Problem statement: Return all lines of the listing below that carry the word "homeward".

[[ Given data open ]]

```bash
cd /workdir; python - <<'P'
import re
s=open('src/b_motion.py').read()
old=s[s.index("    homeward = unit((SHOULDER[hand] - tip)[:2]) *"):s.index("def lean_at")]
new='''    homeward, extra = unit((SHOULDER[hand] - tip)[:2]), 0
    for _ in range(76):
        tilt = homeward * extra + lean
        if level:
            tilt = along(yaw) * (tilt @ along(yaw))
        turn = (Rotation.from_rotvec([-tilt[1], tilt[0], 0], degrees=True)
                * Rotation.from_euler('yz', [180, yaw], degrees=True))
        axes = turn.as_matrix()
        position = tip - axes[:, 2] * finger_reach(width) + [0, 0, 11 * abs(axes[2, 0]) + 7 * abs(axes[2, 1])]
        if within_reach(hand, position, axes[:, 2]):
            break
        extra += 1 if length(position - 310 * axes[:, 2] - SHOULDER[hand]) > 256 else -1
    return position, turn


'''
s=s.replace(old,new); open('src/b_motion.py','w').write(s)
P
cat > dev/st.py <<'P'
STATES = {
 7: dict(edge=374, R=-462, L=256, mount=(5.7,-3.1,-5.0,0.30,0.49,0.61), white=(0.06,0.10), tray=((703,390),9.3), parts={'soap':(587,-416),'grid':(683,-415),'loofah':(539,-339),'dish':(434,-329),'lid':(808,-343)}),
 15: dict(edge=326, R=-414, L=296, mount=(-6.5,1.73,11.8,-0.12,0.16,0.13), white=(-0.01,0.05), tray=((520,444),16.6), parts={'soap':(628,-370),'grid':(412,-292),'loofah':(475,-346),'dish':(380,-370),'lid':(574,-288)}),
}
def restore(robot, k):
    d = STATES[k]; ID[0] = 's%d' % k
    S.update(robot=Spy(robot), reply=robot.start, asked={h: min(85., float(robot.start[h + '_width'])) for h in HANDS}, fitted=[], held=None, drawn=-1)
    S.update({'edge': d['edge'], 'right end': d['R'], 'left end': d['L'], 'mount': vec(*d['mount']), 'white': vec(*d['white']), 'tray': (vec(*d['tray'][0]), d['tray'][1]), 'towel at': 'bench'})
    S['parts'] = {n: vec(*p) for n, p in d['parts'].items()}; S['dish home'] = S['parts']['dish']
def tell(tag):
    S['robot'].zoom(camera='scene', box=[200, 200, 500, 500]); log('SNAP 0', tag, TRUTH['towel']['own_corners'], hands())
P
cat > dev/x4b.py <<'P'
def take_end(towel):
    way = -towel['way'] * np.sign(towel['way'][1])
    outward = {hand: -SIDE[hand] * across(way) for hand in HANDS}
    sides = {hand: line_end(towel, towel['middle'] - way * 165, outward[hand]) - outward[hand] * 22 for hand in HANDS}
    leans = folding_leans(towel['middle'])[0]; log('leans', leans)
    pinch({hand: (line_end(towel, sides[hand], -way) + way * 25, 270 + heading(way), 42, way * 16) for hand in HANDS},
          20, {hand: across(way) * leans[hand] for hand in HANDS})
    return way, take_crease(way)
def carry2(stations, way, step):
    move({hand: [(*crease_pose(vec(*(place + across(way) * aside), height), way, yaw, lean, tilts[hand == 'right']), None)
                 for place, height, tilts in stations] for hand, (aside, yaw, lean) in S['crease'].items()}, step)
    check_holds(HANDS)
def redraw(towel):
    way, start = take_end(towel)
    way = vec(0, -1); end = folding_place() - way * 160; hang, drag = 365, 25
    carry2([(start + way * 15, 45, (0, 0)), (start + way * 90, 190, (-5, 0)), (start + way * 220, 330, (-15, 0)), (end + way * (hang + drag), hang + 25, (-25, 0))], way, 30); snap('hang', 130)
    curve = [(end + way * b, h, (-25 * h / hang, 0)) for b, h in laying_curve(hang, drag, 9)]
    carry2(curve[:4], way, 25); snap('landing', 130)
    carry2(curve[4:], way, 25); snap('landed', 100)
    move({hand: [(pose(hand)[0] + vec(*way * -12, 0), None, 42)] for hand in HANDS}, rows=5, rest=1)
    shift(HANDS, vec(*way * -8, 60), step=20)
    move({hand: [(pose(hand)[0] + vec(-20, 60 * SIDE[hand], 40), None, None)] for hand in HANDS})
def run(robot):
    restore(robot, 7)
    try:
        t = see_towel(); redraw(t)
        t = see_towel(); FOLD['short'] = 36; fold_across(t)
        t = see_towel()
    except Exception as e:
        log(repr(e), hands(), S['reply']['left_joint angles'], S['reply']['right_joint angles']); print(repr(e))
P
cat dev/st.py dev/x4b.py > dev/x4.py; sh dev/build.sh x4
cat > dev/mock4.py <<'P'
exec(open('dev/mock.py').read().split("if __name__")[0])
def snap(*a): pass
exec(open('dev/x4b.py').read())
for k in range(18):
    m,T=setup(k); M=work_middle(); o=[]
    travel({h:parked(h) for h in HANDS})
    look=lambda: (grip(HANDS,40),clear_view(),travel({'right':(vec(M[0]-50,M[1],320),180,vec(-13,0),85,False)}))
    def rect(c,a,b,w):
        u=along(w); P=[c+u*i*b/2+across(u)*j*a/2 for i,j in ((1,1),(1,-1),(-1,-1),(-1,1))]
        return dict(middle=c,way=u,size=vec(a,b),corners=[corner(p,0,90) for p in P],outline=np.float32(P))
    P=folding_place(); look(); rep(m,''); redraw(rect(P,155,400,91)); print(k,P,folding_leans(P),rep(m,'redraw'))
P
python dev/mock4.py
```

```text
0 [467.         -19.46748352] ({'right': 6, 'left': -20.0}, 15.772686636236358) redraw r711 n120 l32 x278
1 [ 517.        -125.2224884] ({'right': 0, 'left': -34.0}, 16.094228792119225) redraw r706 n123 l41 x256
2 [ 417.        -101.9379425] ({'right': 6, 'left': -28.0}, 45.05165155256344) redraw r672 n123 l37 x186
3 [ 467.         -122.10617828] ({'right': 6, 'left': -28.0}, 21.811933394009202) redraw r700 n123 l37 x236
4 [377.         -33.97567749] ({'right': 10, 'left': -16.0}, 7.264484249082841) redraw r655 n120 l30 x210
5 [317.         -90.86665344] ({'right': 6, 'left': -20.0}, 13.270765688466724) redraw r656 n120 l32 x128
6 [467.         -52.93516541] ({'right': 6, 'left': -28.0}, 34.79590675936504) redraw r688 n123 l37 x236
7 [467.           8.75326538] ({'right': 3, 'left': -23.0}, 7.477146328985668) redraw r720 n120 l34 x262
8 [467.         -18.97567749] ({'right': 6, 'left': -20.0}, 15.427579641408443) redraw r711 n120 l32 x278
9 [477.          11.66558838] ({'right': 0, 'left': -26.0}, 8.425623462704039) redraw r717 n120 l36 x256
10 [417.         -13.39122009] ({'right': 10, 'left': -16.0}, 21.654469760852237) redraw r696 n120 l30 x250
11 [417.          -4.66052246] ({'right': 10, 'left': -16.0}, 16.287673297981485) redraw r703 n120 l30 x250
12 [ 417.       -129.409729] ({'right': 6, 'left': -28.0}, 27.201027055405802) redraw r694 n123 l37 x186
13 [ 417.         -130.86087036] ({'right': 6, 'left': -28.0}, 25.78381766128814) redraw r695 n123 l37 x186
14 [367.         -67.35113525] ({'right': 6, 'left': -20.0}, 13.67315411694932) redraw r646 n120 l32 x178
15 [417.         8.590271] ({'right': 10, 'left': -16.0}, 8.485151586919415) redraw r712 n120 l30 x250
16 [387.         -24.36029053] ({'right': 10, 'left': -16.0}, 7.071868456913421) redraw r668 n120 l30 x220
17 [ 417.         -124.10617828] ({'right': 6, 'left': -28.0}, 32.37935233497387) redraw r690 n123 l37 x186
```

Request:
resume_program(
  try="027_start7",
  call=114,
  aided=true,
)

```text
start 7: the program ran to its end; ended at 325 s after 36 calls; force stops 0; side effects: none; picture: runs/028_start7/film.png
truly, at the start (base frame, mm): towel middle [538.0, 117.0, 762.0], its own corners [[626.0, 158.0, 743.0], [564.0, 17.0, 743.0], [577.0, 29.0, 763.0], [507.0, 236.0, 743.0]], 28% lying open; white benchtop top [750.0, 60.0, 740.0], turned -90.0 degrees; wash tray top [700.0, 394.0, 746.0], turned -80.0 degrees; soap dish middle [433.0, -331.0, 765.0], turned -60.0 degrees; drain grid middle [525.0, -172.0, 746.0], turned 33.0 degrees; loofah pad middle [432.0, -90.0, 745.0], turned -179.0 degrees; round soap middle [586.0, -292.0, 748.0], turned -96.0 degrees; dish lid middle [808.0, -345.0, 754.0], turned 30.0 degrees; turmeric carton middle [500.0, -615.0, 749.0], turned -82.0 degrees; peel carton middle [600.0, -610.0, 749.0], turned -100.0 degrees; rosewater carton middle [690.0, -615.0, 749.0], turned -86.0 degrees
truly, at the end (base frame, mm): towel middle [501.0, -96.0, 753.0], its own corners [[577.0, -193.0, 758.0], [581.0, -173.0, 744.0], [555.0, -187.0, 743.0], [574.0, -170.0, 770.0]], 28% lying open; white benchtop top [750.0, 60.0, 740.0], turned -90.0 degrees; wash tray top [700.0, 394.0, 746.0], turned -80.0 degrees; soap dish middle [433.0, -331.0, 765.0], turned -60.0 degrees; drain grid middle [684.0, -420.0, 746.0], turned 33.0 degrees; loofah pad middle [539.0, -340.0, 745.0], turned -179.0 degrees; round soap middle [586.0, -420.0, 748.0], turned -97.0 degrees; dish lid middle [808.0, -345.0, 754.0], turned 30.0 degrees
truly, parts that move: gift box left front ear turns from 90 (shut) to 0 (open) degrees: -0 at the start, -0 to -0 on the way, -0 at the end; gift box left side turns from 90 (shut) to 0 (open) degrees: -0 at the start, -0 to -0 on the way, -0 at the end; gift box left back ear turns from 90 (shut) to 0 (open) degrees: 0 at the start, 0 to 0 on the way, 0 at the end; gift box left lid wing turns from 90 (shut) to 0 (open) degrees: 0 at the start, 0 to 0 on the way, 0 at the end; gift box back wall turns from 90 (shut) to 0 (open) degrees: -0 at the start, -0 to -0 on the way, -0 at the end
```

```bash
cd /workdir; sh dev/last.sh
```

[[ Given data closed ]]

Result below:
old=s[s.index("    homeward = unit((SHOULDER[hand] - tip)[:2]) *"):s.index("def lean_at")]
new='''    homeward, extra = unit((SHOULDER[hand] - tip)[:2]), 0
        tilt = homeward * extra + lean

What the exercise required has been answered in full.